The approach consists of:
- Using a hashing algorithm to generate a hash of each token’s metadata
- Hashing the collection of hashes to generate a provenance hash
- Publishing the provenance hash before the start of minting to demonstrate that the metadata is set pre-mint and is not manipulated
- Generating a random number to shift the metadata after minting haas concluded
In order for this approach to be effective, NFT creators and artists need to ensure that the random number generated after minting (shifter) is from a truly random source, and that the number generated is large enough to guarantee randomness. Another article looked more closely at the actual implementation of the Bored Ape Yacht Club smart contract and found some interesting information.
A downside to this method is that the distribution of rare items is set before they’re minted, and is usually not done on the blockchain. This makes it difficult to ensure that the items are randomized. There could be a large number of rare items all minted at once, or a small number, giving some minters an advantage.
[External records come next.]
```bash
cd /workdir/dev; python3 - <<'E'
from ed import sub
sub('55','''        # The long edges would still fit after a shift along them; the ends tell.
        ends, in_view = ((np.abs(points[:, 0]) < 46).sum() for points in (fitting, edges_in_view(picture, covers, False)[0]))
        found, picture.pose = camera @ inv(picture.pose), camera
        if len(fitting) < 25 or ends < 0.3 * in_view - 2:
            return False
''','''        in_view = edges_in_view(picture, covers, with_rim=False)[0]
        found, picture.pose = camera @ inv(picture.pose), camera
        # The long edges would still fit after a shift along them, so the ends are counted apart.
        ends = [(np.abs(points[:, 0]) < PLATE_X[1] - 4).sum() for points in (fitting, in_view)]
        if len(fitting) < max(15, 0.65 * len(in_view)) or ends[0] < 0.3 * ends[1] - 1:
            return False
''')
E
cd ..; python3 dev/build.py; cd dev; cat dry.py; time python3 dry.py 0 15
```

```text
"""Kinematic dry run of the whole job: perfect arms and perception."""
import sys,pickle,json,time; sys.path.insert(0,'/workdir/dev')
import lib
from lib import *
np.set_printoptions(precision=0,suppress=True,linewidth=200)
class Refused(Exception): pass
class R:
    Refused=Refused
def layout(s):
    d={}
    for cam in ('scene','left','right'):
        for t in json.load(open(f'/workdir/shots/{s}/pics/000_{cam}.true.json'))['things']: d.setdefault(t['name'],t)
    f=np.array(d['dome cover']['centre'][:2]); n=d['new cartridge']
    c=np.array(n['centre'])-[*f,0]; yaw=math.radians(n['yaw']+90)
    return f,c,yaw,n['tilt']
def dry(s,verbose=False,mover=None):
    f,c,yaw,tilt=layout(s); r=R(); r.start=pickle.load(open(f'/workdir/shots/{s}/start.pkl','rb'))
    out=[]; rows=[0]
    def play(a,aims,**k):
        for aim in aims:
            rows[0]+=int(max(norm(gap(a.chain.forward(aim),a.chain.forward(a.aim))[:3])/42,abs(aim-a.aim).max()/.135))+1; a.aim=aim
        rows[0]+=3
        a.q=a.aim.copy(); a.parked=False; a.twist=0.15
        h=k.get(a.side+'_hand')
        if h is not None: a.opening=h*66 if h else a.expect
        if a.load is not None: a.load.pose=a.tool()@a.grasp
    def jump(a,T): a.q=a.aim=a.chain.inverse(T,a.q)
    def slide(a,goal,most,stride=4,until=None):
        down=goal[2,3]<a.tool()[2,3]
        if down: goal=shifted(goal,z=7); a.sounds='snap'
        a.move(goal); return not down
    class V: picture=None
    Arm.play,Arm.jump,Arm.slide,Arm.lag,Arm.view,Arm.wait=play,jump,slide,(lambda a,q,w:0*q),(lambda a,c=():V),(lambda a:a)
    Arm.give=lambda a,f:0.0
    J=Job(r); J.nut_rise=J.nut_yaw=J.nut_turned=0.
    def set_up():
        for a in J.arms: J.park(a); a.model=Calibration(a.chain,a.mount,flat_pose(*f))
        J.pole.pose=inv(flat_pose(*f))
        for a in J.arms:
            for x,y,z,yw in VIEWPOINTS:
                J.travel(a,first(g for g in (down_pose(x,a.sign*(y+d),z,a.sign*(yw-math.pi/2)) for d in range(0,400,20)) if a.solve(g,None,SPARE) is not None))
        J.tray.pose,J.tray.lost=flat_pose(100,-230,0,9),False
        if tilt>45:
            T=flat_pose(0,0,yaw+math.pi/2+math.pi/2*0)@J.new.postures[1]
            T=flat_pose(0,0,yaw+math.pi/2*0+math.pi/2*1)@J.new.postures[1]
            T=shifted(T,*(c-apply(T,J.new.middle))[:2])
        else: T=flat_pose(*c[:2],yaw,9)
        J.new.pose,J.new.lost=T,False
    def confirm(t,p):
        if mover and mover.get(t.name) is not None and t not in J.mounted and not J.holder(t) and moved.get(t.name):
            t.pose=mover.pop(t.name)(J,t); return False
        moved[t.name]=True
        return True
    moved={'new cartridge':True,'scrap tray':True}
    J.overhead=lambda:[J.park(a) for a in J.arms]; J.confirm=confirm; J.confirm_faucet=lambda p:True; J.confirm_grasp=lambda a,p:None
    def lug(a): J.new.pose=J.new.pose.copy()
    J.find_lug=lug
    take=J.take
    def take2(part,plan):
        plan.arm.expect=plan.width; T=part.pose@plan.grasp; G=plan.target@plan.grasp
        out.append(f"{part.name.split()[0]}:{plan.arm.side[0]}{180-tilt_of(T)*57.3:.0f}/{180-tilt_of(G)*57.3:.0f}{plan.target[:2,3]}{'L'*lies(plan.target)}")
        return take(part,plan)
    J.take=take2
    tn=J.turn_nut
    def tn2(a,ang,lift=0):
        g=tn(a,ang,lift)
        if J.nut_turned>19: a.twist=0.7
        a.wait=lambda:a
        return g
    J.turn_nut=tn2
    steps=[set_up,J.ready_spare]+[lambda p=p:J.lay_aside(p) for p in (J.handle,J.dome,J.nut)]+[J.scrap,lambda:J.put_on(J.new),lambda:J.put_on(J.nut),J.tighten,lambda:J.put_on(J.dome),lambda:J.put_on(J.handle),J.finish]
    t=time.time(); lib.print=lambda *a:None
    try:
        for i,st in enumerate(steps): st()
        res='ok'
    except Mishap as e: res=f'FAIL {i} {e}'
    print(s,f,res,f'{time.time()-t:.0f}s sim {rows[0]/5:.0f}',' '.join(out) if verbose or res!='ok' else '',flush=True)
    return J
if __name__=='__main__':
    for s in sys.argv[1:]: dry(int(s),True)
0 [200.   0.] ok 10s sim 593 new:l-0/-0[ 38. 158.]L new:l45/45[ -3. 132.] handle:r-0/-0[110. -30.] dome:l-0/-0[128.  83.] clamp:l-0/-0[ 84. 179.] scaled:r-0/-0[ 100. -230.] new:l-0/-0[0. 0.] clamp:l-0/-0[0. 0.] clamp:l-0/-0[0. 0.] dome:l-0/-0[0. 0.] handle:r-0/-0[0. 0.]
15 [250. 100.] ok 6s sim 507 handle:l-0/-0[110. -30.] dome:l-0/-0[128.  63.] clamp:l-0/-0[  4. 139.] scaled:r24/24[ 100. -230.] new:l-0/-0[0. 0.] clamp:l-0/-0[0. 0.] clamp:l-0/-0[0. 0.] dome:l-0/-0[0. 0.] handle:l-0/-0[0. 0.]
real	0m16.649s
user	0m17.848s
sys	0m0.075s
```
One way to live map metadata to NFTs is to randomly assign them during minting. This can solve problems with metadata clustering. This approach can make metadata to NFT mapping more random, but users might be able to guess what items are left to be assigned in the collection when few NFTs remain unminted.
An alternative approach is to shuffle the mapping of metadata to NFT during minting time. This approach can be further explored to improve gas efficiency and user cost.
There are a number of considerations to take into account when designing NFT launches using a decentralized approach. This method is typically preferred as it eliminates the need for trust, but it can be less effective in terms of gas efficiency and user cost. It is often more gas efficient and cost effective to take action in batches rather than continuously.